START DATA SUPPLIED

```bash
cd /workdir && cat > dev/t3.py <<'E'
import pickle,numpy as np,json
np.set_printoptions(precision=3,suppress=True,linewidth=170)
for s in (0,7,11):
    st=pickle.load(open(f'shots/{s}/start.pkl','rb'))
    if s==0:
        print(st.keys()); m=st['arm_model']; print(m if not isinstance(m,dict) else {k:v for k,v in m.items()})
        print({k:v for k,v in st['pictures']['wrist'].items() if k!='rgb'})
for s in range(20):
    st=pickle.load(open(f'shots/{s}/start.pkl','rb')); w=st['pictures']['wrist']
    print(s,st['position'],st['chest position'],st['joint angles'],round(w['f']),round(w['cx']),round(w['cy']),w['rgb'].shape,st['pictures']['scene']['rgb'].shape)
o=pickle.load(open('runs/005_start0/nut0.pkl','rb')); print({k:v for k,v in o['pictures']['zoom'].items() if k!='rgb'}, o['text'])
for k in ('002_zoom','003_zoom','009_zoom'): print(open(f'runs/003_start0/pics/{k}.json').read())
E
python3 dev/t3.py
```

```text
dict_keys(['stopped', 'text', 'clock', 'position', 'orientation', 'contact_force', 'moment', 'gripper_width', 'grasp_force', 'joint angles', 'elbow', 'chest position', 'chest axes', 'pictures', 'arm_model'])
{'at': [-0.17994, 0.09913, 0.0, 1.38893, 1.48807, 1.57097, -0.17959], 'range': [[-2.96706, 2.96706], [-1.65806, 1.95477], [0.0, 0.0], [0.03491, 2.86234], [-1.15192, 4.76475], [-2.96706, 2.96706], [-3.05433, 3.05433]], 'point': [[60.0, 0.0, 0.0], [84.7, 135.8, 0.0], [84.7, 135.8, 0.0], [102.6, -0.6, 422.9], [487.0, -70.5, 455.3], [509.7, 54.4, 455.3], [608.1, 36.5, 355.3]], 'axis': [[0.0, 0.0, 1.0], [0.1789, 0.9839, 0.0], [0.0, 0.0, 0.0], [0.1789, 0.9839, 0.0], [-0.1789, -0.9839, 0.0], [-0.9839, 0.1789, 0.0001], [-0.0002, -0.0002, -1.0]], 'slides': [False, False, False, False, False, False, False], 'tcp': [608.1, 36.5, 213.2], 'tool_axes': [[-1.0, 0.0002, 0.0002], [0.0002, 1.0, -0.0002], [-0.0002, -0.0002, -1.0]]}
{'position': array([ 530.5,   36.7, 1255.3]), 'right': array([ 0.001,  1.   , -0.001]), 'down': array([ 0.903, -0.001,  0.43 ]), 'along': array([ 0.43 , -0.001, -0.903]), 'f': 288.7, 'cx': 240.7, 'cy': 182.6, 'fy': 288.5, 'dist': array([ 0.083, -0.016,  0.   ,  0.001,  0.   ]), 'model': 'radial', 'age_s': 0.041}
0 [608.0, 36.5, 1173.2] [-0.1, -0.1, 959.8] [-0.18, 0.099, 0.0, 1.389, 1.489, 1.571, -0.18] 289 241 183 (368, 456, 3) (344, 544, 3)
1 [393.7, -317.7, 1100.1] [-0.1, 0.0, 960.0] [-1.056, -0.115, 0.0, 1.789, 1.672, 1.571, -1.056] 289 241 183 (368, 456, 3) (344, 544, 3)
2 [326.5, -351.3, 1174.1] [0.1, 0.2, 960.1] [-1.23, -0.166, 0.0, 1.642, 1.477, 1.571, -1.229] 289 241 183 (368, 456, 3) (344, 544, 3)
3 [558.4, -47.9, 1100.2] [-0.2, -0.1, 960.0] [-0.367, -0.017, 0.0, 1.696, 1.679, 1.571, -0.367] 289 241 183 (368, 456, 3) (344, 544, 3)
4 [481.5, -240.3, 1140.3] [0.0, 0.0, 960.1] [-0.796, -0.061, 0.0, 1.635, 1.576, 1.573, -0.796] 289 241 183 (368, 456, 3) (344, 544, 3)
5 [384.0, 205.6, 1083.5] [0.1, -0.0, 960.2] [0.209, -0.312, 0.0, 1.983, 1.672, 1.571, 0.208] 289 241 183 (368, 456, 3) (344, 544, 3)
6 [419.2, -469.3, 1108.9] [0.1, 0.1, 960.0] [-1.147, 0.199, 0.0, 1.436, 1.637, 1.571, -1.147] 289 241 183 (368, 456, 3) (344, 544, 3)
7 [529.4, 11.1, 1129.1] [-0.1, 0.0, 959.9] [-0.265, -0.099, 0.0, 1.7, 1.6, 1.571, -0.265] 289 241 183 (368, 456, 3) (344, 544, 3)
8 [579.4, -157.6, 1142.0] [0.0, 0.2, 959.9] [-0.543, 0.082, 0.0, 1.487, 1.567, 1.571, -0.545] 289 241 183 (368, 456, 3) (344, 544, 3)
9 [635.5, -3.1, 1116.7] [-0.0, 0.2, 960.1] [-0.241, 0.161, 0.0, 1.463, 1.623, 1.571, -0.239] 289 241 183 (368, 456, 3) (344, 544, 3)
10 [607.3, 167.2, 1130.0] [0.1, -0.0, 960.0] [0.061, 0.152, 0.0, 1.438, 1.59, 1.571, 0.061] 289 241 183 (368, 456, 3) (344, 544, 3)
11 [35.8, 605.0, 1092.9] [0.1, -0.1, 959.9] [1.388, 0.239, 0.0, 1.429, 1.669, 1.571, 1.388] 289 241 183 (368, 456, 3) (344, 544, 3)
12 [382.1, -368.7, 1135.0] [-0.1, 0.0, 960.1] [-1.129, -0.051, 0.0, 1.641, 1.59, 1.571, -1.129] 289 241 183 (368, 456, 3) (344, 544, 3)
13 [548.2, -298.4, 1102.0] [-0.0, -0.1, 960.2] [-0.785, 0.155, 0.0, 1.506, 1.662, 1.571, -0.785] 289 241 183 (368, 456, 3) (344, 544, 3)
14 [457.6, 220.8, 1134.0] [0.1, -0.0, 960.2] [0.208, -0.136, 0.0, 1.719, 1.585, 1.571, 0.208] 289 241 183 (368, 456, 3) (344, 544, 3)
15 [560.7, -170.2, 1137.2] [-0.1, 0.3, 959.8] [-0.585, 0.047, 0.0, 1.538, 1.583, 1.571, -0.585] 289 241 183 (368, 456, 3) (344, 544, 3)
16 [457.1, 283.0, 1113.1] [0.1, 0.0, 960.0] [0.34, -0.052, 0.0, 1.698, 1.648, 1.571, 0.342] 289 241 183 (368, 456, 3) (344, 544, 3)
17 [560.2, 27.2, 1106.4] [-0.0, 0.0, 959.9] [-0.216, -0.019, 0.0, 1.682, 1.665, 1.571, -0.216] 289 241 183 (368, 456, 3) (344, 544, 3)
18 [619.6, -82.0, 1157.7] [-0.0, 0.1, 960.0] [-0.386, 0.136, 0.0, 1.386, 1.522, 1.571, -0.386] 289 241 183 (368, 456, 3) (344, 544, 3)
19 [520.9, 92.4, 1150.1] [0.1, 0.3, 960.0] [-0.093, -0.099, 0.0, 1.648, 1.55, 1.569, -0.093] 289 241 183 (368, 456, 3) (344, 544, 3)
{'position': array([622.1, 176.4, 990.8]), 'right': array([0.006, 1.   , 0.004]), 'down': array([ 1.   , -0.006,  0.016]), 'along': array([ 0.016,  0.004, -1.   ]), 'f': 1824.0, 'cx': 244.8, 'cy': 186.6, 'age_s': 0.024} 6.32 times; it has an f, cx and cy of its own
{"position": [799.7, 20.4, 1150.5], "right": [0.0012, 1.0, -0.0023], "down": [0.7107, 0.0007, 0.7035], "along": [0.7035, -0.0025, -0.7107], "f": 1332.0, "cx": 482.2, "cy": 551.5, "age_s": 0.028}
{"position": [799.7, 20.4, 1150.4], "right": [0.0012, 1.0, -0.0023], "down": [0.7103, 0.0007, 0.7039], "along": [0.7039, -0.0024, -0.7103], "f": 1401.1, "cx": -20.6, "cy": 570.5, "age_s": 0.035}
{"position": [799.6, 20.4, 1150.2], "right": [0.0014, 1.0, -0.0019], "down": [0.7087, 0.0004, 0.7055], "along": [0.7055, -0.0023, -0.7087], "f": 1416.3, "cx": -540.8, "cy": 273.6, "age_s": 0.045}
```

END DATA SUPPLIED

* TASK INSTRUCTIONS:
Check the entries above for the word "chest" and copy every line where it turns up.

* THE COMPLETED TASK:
    print(s,st['position'],st['chest position'],st['joint angles'],round(w['f']),round(w['cx']),round(w['cy']),w['rgb'].shape,st['pictures']['scene']['rgb'].shape)
dict_keys(['stopped', 'text', 'clock', 'position', 'orientation', 'contact_force', 'moment', 'gripper_width', 'grasp_force', 'joint angles', 'elbow', 'chest position', 'chest axes', 'pictures', 'arm_model'])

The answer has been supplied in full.